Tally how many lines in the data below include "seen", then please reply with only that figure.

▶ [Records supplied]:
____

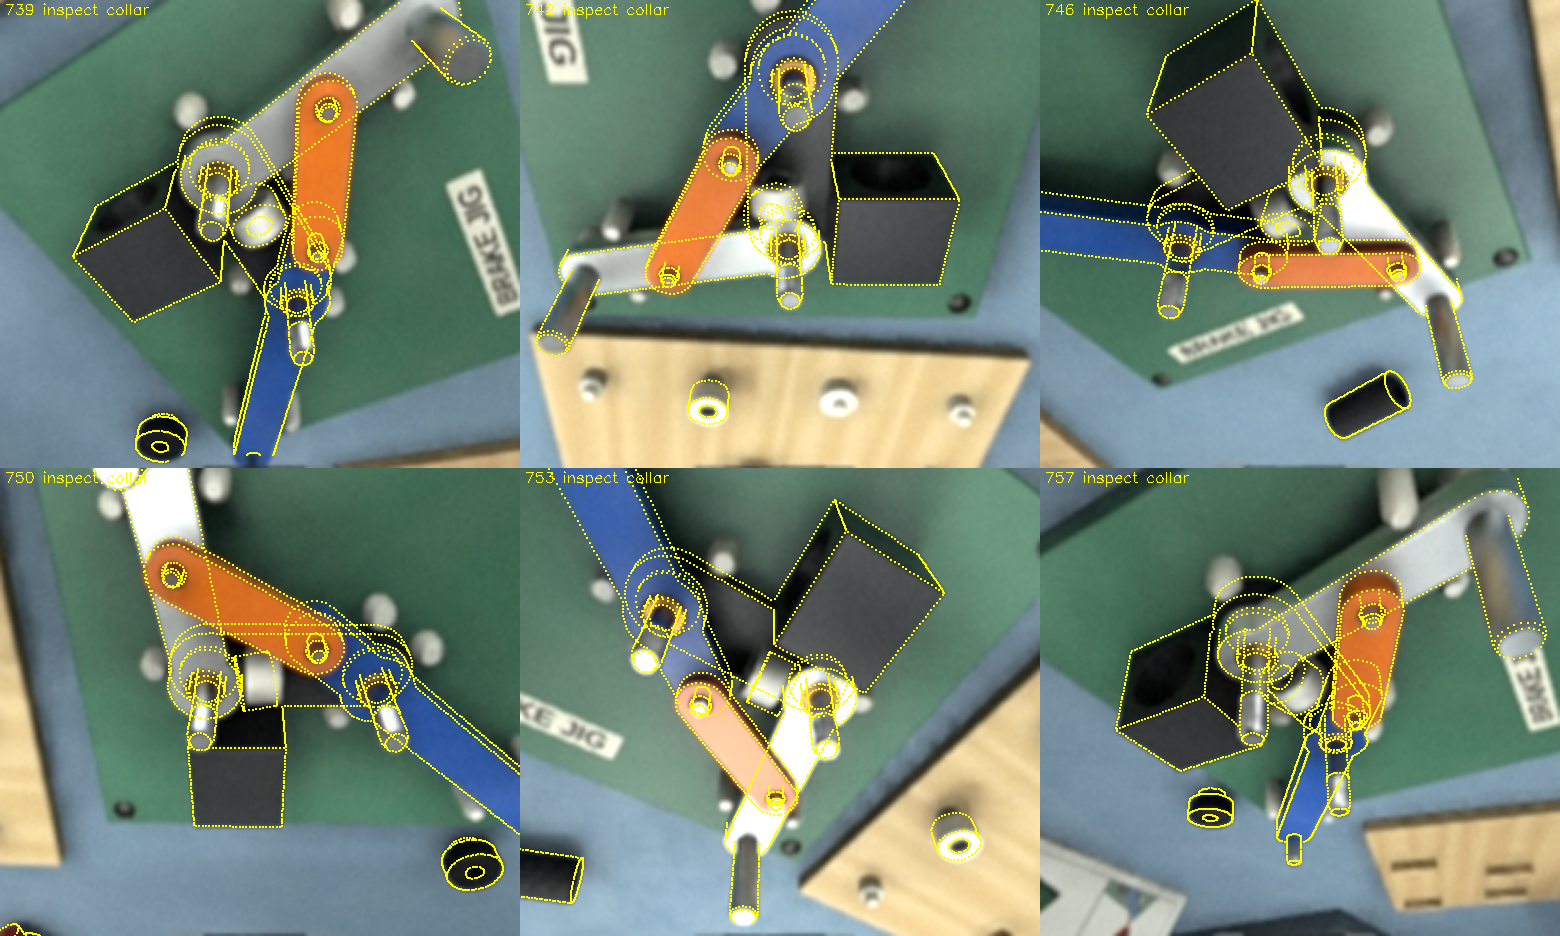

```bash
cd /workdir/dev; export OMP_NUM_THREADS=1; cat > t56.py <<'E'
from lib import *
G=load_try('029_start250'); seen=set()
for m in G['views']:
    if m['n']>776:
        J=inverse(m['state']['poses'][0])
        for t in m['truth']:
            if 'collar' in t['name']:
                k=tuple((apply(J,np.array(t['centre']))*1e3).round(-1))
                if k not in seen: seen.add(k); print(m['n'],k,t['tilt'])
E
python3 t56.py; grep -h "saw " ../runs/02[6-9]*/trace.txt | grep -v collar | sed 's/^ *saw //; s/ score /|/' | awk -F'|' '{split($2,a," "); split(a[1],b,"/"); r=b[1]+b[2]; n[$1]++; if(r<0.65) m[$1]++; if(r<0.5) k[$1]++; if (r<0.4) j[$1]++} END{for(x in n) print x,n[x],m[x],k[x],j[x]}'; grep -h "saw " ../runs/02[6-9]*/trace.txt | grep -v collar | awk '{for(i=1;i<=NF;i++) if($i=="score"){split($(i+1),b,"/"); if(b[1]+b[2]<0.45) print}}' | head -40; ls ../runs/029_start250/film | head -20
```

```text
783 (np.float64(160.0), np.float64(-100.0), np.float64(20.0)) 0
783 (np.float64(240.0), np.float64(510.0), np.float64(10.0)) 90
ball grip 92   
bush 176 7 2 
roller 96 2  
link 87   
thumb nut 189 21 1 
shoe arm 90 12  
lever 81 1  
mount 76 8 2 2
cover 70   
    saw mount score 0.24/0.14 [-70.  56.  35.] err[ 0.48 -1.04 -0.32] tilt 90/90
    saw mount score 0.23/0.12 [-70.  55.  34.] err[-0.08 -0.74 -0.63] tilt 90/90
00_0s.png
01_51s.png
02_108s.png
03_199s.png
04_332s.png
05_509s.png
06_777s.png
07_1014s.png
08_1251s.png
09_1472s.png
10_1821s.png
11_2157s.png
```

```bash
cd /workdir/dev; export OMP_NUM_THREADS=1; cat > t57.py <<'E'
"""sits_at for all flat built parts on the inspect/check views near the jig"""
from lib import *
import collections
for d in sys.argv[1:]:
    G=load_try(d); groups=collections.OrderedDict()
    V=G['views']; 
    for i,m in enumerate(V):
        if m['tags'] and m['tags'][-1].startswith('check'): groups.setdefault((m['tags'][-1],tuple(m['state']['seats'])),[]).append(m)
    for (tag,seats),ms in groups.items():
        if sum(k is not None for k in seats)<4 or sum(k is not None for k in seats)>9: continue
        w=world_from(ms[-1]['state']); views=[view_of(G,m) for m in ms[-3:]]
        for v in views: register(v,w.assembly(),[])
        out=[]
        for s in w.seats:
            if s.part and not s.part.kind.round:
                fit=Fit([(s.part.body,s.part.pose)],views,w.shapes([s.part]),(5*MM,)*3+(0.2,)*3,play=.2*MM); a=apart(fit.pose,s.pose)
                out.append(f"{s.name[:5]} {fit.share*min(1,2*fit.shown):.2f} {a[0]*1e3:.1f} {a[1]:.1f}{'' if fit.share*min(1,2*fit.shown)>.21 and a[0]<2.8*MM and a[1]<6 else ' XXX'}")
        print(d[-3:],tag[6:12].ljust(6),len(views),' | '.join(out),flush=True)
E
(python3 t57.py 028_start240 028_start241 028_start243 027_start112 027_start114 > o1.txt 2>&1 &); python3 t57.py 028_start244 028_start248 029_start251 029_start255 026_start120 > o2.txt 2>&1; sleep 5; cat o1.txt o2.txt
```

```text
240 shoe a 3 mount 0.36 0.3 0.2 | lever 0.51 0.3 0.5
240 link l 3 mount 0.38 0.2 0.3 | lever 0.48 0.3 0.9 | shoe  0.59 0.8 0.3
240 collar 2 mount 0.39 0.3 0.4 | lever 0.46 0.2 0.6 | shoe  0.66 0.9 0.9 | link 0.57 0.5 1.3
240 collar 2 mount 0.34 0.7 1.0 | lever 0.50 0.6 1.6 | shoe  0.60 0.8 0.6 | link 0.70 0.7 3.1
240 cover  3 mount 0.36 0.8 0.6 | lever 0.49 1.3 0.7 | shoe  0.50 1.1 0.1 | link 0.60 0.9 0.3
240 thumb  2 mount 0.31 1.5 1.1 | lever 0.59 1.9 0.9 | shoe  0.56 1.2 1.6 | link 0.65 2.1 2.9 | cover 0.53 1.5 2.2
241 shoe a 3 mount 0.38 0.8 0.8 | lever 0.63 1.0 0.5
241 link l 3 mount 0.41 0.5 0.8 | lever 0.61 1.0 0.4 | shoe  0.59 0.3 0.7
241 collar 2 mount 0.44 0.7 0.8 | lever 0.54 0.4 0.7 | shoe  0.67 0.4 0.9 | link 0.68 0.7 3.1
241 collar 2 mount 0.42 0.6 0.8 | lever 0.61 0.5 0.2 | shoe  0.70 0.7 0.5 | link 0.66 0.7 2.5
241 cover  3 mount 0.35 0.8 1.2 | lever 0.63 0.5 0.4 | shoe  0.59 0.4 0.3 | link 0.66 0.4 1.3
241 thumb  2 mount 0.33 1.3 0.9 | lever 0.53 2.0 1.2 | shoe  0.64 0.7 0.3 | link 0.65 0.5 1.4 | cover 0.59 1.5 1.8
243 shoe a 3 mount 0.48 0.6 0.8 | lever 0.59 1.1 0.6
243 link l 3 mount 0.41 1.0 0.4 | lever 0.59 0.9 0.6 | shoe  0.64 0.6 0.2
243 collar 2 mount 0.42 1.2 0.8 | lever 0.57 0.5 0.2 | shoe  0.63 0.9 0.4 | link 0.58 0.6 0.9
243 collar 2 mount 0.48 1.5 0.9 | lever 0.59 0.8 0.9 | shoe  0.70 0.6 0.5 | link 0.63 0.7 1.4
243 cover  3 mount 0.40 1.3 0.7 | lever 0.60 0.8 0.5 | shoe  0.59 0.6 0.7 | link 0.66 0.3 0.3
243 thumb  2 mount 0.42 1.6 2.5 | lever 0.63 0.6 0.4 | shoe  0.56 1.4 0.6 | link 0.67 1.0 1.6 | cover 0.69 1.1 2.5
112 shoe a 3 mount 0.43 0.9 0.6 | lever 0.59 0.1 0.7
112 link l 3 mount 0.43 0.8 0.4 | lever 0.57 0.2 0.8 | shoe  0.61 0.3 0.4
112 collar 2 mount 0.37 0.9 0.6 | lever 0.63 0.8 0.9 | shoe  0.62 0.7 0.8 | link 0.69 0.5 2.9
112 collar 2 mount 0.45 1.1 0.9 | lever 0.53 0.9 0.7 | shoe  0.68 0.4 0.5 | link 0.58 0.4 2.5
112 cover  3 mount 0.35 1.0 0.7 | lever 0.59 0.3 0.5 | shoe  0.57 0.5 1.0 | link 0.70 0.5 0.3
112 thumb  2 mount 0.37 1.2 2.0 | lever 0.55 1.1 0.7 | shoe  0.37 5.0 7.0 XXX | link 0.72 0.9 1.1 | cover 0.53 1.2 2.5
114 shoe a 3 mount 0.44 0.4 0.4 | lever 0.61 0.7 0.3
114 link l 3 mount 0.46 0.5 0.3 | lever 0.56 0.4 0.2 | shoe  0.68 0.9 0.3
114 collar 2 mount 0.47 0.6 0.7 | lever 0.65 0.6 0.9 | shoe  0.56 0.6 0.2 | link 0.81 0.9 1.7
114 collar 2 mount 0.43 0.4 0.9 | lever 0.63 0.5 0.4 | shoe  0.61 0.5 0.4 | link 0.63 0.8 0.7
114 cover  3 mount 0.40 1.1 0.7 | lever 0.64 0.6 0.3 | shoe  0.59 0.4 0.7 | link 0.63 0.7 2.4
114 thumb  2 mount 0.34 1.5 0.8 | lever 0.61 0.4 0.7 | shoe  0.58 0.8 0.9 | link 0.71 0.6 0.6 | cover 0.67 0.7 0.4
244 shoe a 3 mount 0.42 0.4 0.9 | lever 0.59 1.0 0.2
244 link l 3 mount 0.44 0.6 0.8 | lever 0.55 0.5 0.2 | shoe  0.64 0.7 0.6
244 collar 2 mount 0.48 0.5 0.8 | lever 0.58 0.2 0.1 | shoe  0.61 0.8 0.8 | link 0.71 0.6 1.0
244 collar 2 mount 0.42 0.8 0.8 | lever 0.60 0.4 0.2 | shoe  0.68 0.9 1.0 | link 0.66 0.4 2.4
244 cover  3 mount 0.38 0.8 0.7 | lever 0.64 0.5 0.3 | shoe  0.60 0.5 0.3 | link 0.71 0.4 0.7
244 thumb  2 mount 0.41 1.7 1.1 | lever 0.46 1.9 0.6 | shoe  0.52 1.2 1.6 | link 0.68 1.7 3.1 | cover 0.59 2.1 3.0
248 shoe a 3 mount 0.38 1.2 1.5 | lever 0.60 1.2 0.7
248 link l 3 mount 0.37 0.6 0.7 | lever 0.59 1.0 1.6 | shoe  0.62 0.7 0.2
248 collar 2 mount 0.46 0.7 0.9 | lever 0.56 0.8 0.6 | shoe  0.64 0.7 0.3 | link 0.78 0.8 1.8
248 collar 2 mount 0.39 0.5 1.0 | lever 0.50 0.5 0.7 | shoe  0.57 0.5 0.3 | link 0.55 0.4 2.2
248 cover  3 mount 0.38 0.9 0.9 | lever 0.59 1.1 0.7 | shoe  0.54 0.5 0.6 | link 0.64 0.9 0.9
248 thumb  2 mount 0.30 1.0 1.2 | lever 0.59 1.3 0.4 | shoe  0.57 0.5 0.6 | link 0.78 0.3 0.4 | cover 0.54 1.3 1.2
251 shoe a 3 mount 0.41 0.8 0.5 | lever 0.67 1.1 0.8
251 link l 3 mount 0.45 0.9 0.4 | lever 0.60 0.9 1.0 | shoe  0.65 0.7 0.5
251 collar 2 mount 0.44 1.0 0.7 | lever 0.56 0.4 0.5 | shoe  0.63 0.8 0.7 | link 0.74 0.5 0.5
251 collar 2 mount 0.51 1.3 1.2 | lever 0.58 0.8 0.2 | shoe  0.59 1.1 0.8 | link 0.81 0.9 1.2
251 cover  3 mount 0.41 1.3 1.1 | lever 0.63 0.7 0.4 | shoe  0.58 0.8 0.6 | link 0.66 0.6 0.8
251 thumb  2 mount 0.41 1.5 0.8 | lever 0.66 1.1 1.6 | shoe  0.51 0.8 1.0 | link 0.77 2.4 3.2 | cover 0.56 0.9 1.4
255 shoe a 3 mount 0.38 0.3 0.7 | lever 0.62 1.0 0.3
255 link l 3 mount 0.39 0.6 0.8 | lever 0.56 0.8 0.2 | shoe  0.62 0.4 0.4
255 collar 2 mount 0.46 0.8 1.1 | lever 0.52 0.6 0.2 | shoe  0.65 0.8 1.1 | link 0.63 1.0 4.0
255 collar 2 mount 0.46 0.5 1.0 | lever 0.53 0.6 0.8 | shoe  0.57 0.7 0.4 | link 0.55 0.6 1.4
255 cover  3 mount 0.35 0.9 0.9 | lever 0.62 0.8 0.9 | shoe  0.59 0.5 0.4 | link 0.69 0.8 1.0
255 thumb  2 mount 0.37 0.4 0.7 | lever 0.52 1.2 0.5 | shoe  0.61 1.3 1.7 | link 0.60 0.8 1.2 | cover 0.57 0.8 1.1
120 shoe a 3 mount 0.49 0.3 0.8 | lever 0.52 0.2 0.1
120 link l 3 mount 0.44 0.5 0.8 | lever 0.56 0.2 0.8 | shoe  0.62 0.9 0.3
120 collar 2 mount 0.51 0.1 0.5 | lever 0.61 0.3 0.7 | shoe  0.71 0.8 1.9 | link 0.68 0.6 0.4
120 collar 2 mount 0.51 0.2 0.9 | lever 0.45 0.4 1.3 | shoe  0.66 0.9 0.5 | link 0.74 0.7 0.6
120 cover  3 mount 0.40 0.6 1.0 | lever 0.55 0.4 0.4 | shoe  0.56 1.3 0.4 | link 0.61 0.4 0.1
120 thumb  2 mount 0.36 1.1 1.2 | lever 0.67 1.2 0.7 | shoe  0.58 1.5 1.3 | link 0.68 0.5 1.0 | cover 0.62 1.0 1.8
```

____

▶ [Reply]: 2